Questa esperienza la ricordo, senza dubbio, come una grande occasione professionale, una irripetibile esperienza pianificatoria ma, soprattutto, una straordinaria fase della mia vita in quanto, anche se per un periodo non lungo, sono stato in un Paese in guerra.

La mia generazione e la maggior parte delle generazioni che vivono all’interno dell’Europa non hanno vissuto una esperienza bellica, non sanno, quindi, cosa sia il coprifuoco, cosa significhi vedere delle giovani soldatesse e dei giovani soldati feriti da arma da fuoco, ma ancora più strano cosa significhi vivere in un albergo e durante la notte doversi spostare dai piani alti e scendere nei primi piani per evitare i danni generati da un missile, cosa significhi scegliere un’arma come difesa personale, cosa significhi vivere in un Paese in cui non ci sono assistenze bancarie, in cui non ci sono collegamenti trasportistici pubblici e non sono in funzione linee aeree ma solo aerei militari. In realtà tutte sensazioni che, stranamente, colpiscono solo chi le vive, solo chi è presente in quel momento, in quel determinato luogo.

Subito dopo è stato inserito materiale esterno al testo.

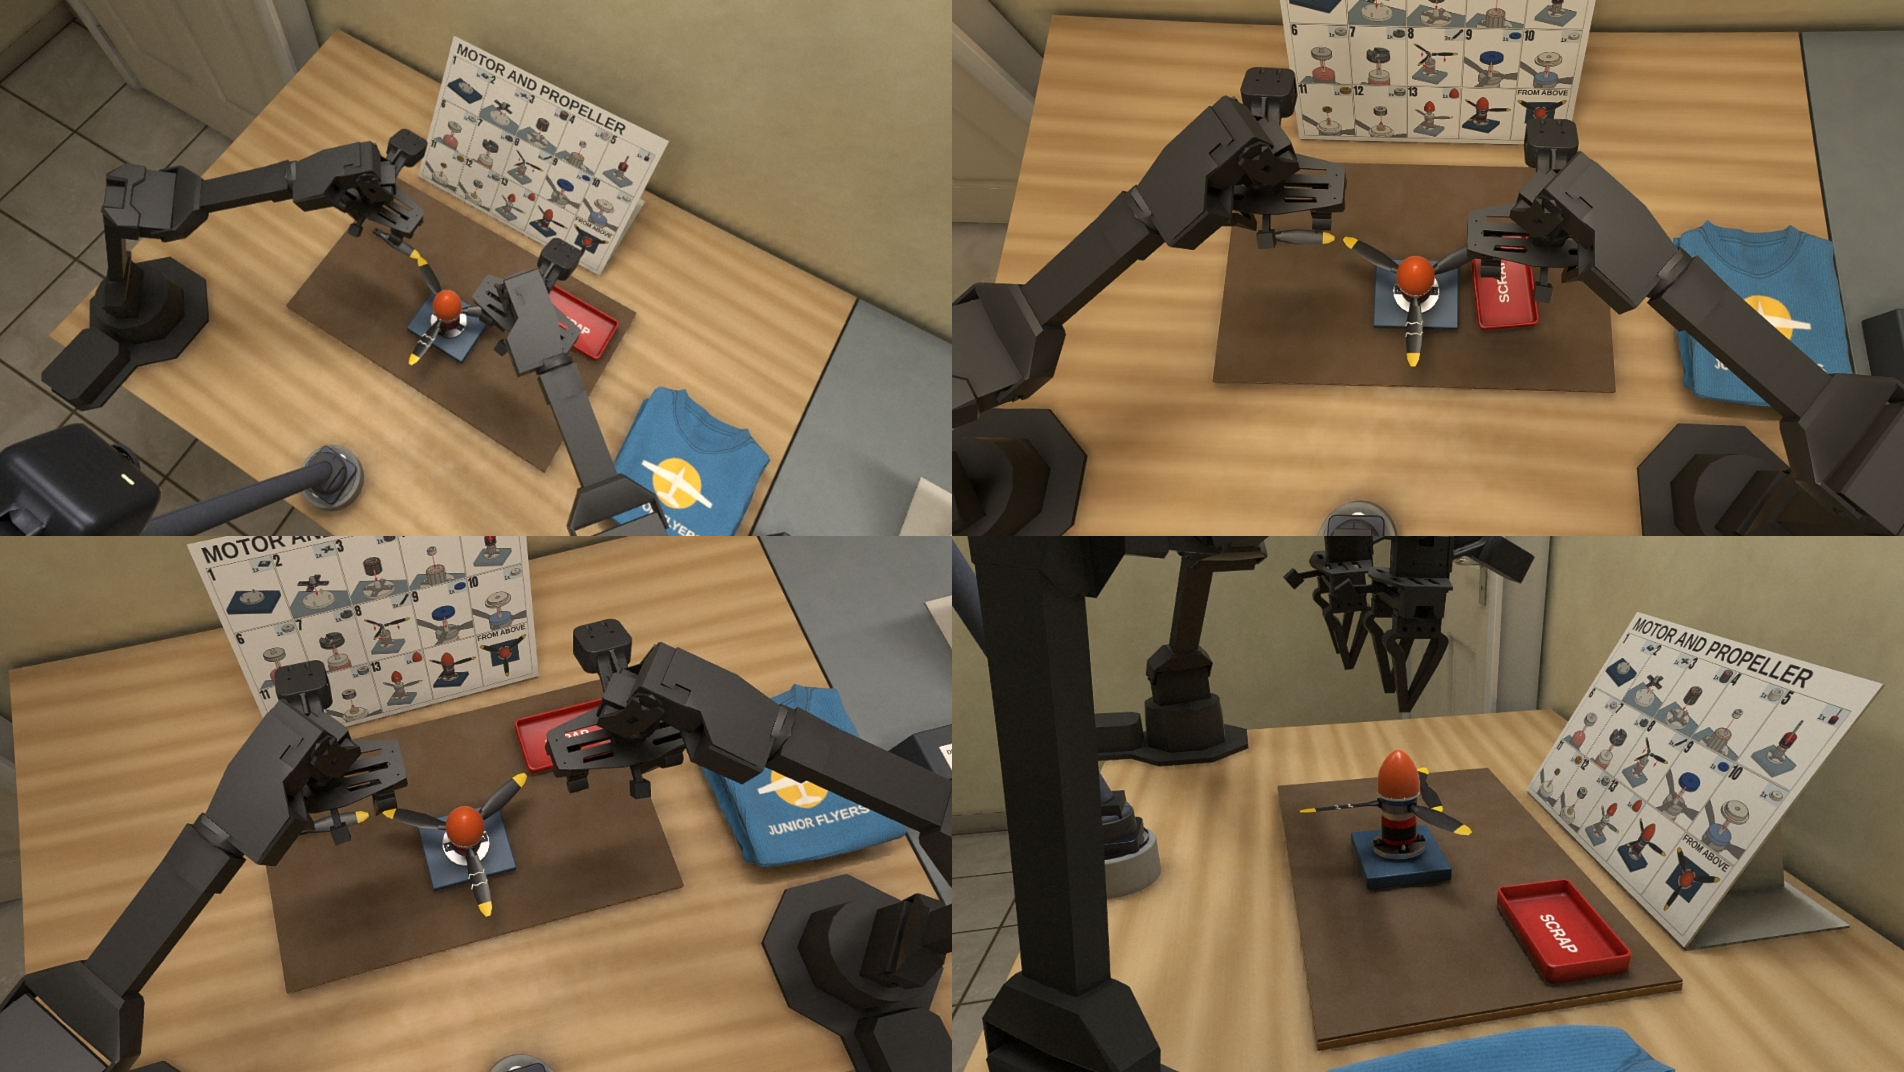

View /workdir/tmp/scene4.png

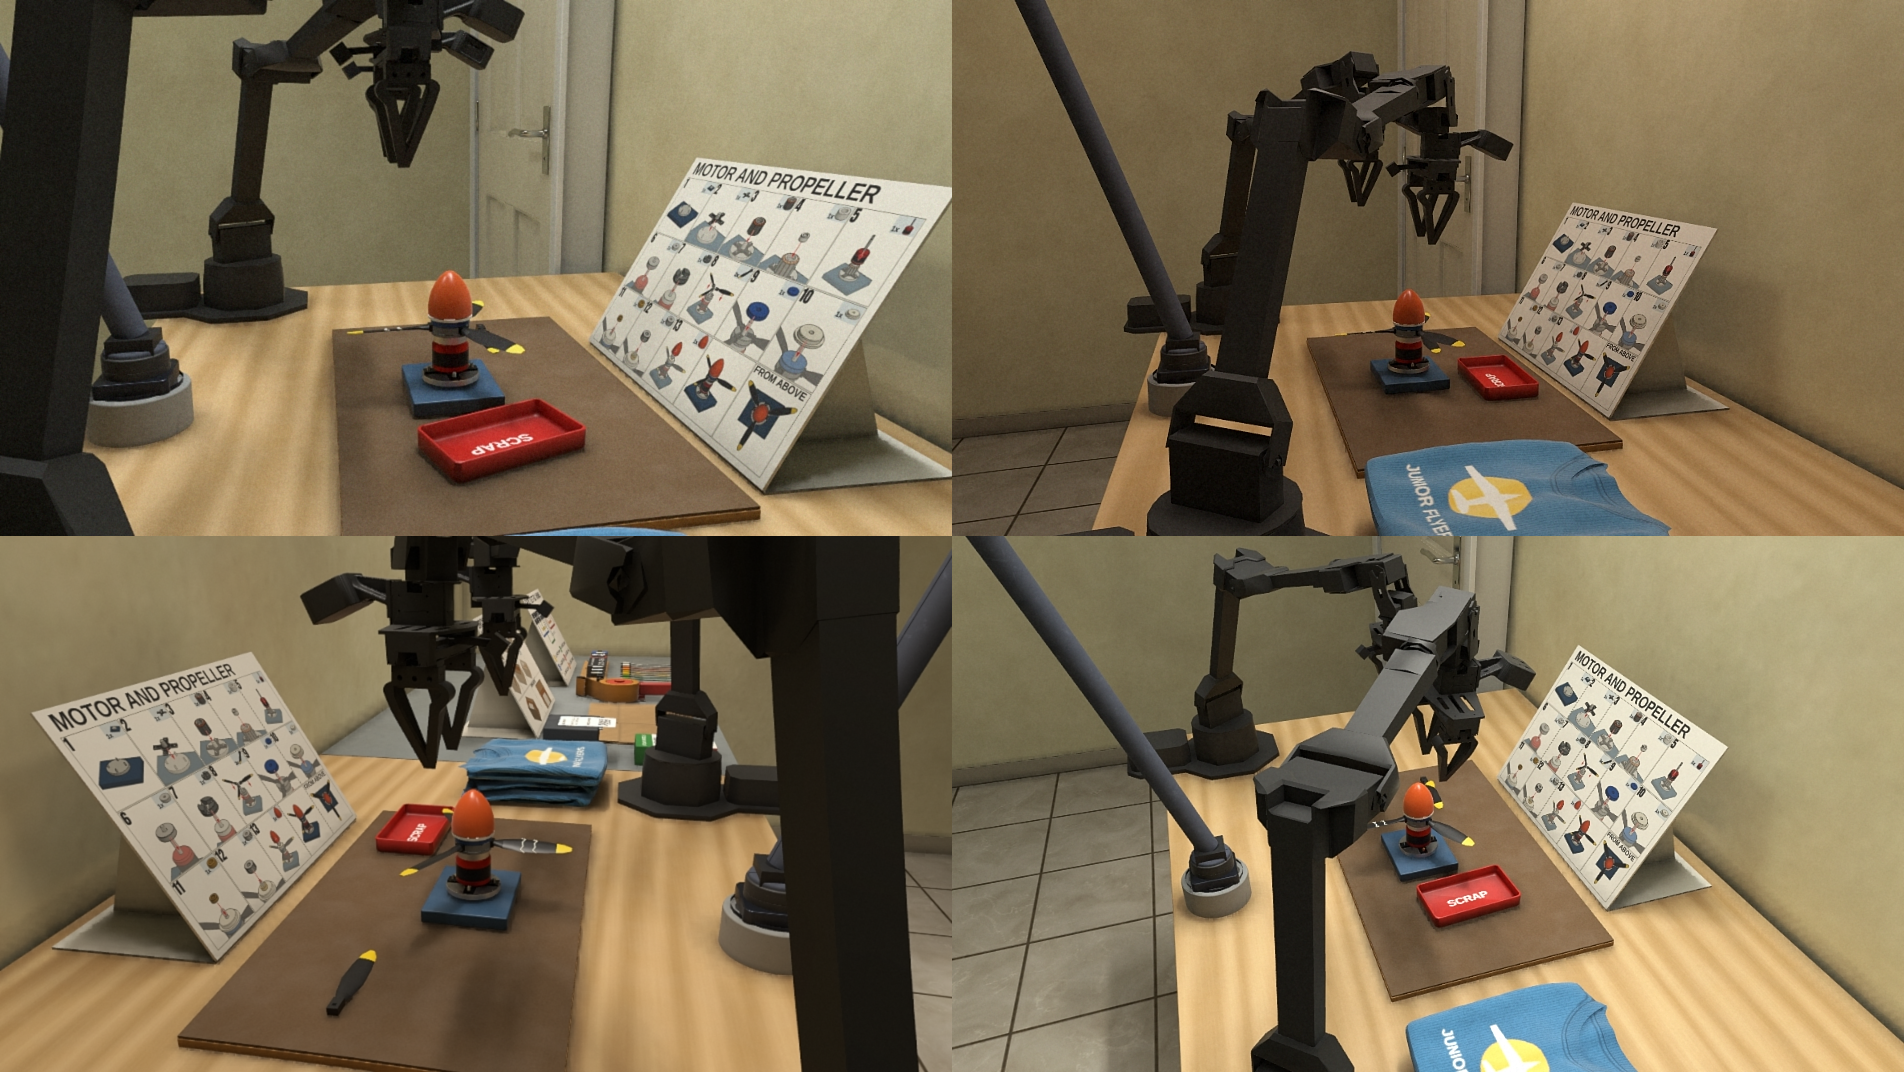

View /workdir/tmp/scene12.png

Queste mie considerazioni non vogliono essere una esaltazione per coloro che hanno tentato di vivere questa esperienza, quasi come un inno al coraggio, invece no perché il vero scopo di questo mio approfondimento è quello di tentare di denunciare quanto, per la mia generazione e, come dicevo prima, per la quasi totalità dei cittadini europei, sia strano vivere, lavorare e produrre risultati professionali in un Paese in guerra. E, cosa forse sottovalutata e dimenticata, il nostro Paese è riuscito a consegnare allo Stato iracheno il Piano delle infrastrutture e dei trasporti e, a differenza del nostro Paese non in guerra, un simile atto pianificatorio si è trasformato, per una parte rilevante, in infrastrutture funzionali.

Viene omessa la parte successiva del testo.